While std::string might be enough when simply passing on a filename in a native format and maybe merge some strings, it is not nearly powerful enough for parsing text files.
The problem comes from the simple fact that std::string is an entirely undefined type across platforms.
All you know about the std::string format is that it uses the char type, which is defined as a signed or unsigned integer of 8 or more bits, using any character encoding.
If you for example attempt to search for the letter 'A' in std::string, you don't know if an element matching 'A' represents the letter as a whole, or is a part of a Chinese character represented using multiple char elements in UTF-8.
You could spend the rest of your life implementing your most basic parsing functions for every character encoding on earth, just to handle std::string correctly.
Another option would be to use std:u32string, which does have a fixed format, but then other people will insist on using std::u8string instead.
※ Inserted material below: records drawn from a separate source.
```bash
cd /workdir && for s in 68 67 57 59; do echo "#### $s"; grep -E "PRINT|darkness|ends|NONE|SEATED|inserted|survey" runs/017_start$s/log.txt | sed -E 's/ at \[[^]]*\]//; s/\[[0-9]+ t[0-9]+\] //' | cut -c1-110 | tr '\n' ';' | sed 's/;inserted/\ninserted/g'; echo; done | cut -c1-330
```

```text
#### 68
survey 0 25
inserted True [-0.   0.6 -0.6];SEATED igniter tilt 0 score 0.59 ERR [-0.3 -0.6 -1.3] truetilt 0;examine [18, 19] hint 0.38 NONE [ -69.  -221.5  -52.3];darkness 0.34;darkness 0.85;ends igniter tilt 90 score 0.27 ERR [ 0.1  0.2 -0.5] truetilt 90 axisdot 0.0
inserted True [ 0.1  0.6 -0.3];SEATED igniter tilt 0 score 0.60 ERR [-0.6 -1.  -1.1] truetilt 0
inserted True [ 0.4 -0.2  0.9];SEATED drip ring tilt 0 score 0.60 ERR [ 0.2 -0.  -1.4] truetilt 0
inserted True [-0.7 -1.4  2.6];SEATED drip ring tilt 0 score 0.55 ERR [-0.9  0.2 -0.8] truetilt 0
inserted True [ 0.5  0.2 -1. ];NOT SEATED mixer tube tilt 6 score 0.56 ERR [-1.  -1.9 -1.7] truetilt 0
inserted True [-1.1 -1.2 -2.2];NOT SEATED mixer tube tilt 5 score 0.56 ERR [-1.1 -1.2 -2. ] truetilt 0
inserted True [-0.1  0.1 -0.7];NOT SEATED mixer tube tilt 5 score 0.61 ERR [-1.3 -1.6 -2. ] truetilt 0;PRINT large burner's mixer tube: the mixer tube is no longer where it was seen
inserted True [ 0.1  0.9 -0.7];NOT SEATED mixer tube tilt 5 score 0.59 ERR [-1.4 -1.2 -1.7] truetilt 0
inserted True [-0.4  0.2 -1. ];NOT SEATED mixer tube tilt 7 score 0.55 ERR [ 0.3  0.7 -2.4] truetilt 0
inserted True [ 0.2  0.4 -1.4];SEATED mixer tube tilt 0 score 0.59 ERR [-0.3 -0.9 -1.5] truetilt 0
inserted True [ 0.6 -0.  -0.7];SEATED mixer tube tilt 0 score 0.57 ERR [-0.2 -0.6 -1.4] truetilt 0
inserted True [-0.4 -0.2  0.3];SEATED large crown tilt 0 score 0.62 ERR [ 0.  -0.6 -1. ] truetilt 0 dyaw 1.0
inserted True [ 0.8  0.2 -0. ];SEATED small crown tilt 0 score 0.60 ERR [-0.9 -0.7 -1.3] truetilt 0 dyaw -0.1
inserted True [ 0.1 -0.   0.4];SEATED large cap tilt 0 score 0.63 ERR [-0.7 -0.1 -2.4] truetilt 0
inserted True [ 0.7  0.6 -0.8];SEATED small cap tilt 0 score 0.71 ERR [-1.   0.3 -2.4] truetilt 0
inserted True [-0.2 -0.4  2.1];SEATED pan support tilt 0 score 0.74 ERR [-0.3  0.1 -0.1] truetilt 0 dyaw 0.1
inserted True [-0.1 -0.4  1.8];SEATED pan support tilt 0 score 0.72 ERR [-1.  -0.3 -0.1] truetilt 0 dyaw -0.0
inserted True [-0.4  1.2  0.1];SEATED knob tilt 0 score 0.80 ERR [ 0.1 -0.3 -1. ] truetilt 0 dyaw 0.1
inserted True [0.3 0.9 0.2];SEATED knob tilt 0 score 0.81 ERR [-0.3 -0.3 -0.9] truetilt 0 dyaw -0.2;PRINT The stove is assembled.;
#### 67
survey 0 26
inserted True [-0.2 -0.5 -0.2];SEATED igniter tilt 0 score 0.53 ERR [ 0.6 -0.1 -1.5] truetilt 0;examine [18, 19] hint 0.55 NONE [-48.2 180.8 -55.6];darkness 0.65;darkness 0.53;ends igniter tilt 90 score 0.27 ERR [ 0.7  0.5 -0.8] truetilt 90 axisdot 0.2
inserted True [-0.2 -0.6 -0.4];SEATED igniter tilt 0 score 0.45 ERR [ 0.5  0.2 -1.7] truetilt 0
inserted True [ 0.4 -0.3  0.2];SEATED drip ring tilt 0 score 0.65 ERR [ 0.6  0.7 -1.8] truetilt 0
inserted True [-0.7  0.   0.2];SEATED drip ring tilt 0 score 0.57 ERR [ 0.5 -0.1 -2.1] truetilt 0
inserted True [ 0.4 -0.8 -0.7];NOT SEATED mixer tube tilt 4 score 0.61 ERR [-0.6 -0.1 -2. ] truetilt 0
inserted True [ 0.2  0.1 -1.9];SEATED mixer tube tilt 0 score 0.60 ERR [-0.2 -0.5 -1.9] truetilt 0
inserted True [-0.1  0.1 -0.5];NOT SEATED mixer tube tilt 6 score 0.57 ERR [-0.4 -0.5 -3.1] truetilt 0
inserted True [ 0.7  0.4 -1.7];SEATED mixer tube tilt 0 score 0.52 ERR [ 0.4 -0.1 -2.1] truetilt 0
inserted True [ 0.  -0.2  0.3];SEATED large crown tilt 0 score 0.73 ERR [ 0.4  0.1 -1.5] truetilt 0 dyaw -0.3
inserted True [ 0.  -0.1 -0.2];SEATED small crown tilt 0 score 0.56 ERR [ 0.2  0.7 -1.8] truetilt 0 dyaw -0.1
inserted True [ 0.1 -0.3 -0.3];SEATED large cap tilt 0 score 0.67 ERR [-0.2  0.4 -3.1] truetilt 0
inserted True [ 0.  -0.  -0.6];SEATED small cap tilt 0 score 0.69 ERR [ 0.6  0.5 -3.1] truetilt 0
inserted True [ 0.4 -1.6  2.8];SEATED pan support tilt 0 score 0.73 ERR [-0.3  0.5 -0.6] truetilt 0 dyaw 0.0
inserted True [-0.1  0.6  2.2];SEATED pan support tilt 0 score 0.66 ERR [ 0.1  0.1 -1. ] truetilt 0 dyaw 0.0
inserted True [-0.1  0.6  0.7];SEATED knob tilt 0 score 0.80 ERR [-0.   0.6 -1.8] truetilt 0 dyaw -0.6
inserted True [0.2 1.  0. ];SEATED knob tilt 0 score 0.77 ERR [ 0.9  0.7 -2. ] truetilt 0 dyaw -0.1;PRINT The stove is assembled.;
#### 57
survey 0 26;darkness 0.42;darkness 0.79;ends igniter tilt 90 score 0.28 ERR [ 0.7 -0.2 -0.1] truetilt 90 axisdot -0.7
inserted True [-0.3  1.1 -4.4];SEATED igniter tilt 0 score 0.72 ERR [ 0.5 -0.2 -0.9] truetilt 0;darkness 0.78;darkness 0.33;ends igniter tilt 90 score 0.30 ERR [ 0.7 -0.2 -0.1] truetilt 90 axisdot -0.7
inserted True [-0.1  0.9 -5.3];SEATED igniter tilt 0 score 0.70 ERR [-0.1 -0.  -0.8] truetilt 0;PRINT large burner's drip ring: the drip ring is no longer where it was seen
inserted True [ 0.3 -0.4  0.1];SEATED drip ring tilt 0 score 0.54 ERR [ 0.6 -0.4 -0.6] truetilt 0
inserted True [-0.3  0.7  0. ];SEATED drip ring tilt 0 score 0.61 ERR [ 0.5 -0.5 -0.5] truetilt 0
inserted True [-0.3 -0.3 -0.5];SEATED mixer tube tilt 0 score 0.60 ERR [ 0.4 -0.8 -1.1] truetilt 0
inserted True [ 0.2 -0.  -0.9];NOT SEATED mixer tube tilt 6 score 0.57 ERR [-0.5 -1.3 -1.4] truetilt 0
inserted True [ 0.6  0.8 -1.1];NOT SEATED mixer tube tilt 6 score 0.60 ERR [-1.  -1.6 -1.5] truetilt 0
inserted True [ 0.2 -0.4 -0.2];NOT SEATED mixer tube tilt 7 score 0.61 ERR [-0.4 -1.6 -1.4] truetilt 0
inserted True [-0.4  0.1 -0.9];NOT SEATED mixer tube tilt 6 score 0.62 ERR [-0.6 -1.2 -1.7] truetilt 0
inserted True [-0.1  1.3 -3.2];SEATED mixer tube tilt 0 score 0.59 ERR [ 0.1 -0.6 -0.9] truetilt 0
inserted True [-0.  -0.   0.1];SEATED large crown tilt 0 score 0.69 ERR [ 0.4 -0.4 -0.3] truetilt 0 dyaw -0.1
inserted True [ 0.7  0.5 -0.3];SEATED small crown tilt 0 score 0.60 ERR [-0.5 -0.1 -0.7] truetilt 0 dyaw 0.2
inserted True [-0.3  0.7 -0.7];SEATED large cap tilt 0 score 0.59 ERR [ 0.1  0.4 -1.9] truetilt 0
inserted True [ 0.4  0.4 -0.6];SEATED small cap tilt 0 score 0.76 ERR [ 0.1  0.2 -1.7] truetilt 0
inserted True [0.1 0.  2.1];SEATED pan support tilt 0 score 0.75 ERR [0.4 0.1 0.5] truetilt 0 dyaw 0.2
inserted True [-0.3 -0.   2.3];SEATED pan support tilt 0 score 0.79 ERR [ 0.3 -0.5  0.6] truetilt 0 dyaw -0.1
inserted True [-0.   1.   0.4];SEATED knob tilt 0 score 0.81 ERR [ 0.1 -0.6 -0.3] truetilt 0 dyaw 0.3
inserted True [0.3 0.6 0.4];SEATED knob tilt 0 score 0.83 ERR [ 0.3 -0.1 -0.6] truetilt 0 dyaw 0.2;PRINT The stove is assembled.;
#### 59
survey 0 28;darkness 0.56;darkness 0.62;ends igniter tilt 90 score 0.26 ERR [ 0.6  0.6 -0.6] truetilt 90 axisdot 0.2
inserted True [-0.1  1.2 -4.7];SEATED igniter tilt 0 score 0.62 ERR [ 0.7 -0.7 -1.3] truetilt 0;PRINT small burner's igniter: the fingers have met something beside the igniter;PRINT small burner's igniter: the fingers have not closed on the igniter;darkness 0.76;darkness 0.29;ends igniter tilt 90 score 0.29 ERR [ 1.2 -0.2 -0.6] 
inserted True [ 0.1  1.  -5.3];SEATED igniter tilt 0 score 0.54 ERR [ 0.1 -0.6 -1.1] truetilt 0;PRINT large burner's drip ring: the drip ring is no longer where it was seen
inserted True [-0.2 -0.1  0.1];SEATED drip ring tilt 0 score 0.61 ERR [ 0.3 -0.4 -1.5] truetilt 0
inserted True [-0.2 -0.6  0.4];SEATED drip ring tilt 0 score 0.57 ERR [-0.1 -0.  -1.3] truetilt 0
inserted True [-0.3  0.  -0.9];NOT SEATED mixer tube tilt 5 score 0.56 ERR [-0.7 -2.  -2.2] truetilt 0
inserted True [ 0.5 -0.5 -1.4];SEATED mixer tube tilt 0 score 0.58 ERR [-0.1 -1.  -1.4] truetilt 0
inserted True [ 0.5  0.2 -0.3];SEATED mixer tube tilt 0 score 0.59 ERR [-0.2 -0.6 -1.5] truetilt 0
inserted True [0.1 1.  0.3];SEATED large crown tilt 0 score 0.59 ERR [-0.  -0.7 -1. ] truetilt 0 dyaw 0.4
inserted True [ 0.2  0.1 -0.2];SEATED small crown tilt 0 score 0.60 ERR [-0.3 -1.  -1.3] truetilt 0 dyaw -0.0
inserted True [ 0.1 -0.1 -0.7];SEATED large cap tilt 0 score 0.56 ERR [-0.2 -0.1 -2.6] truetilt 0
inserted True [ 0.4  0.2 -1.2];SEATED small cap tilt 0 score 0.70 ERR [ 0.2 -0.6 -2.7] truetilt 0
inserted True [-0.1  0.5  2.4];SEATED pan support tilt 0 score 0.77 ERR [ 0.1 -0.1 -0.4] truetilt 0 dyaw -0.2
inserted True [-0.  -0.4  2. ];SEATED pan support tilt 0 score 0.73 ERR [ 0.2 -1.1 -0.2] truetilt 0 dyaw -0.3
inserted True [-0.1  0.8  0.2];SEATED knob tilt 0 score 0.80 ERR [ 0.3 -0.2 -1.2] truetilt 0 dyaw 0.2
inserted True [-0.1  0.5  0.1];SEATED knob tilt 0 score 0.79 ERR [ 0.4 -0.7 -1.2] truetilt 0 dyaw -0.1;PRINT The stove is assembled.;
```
Then you might as well just use a custom string type and get both a standard representation and modern optimizations.
dsr::String will save you heap allocations when passed by value, because the buffer is reference counted and reused until actually modified by appending data to it.
It will behave just as if the content was cloned every time you pass it by value, but it automatically reuses allocations when doing so will save time and memory.
Because dsr::ReadableString stores the length as an integer per view instead of writing a null terminator into the character data, splitting a string will create many views to the same allocation instead of creating lots of small heap allocations just to insert null terminators.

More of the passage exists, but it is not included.